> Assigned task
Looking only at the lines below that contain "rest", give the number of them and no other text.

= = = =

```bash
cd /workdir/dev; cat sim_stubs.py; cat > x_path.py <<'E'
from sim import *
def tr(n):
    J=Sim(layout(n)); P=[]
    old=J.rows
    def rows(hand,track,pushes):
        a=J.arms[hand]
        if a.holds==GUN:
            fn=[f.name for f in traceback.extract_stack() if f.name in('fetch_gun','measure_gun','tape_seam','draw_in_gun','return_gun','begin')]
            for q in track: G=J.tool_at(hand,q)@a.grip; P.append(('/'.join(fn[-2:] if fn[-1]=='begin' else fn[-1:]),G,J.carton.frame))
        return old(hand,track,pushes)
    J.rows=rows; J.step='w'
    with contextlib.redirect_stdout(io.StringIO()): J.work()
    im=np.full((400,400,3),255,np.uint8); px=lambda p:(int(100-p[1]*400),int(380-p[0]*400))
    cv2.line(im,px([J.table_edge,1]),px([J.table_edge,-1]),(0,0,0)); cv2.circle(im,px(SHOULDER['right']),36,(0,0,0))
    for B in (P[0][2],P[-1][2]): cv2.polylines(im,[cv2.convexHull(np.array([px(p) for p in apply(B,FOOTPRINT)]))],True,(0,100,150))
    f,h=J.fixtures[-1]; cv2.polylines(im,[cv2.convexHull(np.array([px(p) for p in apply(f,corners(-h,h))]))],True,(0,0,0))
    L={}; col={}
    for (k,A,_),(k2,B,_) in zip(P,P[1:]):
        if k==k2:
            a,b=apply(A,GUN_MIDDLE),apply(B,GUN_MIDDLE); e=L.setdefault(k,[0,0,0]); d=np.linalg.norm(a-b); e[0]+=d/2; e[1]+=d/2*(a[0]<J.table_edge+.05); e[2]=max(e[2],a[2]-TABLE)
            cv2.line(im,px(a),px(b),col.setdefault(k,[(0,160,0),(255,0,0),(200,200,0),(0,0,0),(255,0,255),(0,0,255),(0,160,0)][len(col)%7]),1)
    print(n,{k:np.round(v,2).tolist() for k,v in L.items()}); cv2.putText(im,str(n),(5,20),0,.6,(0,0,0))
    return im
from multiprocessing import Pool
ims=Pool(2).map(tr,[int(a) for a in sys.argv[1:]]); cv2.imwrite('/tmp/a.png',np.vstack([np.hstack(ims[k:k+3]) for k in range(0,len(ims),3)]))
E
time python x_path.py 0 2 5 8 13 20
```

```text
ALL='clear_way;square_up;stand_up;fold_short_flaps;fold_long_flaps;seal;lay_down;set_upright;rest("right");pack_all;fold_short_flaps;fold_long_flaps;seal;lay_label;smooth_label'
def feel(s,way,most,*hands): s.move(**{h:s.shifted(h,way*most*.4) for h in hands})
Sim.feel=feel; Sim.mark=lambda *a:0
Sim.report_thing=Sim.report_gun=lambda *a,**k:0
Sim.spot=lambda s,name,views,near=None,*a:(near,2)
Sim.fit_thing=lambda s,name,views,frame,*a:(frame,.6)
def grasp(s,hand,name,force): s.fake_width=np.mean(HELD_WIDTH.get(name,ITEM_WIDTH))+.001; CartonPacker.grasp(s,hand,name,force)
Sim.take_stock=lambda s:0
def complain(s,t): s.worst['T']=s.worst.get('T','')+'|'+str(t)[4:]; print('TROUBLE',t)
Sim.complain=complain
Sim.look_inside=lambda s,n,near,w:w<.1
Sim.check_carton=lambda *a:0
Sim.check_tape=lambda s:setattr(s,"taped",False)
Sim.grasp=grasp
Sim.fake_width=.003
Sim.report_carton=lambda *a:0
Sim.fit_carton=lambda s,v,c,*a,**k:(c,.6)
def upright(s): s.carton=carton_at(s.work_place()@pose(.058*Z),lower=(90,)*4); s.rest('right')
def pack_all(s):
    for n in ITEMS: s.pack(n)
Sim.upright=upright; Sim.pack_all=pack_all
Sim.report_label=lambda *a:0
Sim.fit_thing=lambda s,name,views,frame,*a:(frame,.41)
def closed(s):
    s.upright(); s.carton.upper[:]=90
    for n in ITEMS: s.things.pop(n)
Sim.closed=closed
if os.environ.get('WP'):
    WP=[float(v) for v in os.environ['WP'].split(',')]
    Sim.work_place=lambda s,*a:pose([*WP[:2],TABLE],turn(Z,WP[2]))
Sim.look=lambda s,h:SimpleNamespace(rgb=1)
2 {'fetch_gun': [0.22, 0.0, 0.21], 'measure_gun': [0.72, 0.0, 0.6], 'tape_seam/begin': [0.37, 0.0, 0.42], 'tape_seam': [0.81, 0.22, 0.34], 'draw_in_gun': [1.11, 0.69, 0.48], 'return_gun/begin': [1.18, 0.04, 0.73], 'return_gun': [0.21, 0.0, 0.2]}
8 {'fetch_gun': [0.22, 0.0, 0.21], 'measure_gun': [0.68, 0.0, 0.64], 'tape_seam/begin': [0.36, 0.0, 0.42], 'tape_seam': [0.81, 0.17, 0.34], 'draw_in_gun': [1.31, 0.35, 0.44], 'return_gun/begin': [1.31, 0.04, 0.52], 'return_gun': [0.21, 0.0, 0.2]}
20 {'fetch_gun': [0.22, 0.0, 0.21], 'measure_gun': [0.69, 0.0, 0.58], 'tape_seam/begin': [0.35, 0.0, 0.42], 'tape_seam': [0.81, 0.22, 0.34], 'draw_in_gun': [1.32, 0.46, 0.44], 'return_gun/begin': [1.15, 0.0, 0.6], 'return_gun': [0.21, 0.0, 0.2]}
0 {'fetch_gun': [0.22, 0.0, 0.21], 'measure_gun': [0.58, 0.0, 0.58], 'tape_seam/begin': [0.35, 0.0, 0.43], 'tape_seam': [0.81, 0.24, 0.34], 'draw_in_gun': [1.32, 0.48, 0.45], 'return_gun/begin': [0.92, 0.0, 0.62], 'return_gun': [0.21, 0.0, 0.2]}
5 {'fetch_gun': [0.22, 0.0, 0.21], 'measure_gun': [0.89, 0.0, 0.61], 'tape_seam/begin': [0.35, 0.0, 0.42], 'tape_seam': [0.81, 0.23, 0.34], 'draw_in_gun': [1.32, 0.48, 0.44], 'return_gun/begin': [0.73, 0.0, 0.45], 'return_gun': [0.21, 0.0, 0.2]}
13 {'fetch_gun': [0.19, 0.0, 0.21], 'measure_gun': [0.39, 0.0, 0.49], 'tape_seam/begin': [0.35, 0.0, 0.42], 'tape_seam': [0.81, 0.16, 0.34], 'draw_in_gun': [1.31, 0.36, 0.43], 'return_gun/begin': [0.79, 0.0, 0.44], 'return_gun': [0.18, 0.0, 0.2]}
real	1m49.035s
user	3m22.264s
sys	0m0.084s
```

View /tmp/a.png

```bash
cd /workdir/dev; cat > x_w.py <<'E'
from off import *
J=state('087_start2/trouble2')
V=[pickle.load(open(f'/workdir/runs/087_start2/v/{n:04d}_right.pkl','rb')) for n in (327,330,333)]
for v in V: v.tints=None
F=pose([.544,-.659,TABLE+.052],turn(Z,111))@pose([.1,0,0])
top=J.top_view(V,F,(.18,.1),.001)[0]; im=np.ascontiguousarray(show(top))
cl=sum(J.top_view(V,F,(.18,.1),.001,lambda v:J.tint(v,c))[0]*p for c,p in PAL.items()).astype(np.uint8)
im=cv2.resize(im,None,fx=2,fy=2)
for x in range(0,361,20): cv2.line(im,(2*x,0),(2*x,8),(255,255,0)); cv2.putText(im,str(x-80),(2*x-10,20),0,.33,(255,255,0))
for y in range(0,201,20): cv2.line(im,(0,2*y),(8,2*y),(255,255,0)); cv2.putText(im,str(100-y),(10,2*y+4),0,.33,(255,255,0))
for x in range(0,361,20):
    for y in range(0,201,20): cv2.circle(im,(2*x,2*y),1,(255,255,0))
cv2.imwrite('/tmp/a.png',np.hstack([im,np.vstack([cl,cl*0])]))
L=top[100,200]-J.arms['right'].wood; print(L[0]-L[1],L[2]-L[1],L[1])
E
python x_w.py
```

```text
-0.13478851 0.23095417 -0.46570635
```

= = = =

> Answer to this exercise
2